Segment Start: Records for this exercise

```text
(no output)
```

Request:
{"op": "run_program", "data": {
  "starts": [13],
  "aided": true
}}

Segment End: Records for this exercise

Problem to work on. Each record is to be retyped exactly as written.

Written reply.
```text
(no output)
```

Request:
{"op": "run_program", "data": {
  "starts": [13],
  "aided": true
}}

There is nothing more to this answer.